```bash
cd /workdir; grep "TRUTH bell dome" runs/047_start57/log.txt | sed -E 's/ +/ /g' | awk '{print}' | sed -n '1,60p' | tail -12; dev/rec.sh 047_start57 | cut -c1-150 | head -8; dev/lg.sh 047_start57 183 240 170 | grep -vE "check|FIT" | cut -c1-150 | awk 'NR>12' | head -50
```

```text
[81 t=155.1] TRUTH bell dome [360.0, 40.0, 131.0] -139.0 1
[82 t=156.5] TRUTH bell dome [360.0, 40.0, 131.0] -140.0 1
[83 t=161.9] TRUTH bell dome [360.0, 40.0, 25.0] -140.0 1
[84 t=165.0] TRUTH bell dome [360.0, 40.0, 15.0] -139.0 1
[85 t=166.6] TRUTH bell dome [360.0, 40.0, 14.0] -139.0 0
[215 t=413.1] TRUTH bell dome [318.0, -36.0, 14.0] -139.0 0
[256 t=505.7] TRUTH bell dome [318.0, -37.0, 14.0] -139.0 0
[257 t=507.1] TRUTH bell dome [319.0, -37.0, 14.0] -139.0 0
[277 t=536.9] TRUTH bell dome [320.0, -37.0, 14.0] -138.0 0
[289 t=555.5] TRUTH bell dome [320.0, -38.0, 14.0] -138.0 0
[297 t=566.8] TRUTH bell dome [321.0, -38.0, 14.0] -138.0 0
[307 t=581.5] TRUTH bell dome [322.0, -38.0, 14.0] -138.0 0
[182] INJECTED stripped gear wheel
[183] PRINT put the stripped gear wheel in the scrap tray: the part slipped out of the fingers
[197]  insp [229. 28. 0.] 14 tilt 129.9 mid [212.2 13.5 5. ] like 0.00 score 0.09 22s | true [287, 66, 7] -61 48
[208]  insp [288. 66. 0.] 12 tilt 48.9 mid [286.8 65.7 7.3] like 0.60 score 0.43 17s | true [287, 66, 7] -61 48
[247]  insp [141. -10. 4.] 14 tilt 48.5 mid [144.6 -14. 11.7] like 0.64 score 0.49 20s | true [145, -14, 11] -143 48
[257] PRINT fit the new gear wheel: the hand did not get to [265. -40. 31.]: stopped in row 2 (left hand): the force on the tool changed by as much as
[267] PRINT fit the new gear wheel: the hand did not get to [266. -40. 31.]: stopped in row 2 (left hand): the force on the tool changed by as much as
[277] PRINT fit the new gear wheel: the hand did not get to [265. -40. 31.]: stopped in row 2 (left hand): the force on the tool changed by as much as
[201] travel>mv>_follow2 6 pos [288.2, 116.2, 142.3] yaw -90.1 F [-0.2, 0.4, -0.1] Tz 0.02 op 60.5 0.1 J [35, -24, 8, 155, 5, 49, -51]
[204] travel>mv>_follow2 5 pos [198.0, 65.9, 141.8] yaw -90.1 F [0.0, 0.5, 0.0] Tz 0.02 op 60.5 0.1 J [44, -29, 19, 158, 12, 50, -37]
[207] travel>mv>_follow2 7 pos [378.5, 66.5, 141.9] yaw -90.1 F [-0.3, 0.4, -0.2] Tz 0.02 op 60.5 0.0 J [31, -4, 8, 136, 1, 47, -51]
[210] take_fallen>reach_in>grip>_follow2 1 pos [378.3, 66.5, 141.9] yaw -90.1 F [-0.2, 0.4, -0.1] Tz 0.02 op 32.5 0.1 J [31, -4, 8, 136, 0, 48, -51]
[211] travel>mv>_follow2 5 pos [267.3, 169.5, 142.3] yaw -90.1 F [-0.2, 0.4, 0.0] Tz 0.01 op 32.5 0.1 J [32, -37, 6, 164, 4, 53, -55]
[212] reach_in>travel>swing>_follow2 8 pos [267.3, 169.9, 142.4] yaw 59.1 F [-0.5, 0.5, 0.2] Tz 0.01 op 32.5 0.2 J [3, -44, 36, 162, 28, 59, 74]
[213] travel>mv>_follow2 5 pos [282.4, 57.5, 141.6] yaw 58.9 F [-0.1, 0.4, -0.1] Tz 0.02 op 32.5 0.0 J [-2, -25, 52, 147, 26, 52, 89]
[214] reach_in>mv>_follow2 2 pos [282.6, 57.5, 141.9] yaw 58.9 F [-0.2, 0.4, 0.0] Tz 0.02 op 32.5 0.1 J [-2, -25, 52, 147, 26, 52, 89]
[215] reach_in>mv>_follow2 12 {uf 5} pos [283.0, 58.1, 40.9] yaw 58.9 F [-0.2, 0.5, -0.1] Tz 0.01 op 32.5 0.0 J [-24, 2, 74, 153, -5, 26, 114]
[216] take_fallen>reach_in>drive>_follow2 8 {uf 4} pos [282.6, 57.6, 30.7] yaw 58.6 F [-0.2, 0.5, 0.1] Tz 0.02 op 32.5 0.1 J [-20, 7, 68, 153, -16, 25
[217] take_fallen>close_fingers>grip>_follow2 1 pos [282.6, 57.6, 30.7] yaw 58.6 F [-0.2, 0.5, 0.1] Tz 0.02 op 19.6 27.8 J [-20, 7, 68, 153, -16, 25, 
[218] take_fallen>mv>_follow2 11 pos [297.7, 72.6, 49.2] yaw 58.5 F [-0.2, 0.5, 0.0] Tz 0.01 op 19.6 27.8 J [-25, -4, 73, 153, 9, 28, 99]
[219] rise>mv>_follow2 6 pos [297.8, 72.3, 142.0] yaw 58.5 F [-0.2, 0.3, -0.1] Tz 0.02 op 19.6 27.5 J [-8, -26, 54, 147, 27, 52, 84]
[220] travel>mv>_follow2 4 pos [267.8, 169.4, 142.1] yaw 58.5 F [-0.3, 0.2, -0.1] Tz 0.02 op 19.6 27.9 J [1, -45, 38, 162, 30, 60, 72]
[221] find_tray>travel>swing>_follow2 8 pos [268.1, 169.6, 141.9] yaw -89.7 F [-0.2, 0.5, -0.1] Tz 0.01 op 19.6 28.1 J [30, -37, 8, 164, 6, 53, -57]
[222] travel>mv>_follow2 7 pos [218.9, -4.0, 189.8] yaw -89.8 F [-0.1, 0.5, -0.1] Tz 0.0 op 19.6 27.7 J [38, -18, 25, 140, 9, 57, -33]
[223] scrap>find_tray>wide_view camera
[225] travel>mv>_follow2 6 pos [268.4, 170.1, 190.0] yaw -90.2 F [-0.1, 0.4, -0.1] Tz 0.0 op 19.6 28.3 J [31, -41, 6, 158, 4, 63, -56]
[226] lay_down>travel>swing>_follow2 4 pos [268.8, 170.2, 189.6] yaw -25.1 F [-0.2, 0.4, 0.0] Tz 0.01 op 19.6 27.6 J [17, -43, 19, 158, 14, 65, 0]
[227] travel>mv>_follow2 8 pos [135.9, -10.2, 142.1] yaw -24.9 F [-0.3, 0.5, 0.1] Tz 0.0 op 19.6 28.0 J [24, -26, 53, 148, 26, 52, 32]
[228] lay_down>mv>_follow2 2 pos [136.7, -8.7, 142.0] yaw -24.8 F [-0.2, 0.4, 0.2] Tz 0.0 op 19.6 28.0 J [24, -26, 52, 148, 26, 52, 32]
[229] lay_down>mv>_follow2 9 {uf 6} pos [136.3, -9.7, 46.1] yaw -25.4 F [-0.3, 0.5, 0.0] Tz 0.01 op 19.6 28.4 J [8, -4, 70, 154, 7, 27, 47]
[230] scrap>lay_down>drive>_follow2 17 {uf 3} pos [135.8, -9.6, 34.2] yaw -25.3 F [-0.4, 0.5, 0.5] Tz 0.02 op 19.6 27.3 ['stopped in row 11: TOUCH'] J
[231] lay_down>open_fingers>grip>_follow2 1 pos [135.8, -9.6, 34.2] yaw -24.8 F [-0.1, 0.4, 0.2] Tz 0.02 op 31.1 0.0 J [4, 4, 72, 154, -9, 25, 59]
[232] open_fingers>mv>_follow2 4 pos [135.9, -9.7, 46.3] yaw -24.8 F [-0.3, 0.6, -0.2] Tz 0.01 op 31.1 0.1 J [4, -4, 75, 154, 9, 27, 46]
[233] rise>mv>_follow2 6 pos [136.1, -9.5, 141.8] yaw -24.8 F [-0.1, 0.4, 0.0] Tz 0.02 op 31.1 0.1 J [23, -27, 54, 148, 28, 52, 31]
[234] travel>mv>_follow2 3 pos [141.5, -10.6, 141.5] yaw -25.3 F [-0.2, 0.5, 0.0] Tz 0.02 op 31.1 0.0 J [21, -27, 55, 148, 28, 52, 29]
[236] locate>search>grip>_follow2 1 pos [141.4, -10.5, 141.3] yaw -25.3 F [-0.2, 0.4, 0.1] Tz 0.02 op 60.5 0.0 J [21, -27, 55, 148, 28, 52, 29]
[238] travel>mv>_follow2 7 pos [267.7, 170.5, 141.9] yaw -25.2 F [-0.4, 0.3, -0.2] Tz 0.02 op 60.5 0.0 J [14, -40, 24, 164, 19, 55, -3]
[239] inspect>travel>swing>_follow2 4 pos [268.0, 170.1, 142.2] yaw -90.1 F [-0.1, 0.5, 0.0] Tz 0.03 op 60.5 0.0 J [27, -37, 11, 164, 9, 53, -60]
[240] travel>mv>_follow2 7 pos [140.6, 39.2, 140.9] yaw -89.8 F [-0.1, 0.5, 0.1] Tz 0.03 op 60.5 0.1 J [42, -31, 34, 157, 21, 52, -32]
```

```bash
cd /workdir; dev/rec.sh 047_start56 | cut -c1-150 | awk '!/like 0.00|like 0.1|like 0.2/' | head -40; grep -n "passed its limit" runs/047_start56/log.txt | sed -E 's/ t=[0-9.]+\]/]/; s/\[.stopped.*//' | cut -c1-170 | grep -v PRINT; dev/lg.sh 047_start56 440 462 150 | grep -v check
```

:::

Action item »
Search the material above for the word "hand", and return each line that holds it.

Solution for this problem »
[257] PRINT fit the new gear wheel: the hand did not get to [265. -40. 31.]: stopped in row 2 (left hand): the force on the tool changed by as much as
[267] PRINT fit the new gear wheel: the hand did not get to [266. -40. 31.]: stopped in row 2 (left hand): the force on the tool changed by as much as
[277] PRINT fit the new gear wheel: the hand did not get to [265. -40. 31.]: stopped in row 2 (left hand): the force on the tool changed by as much as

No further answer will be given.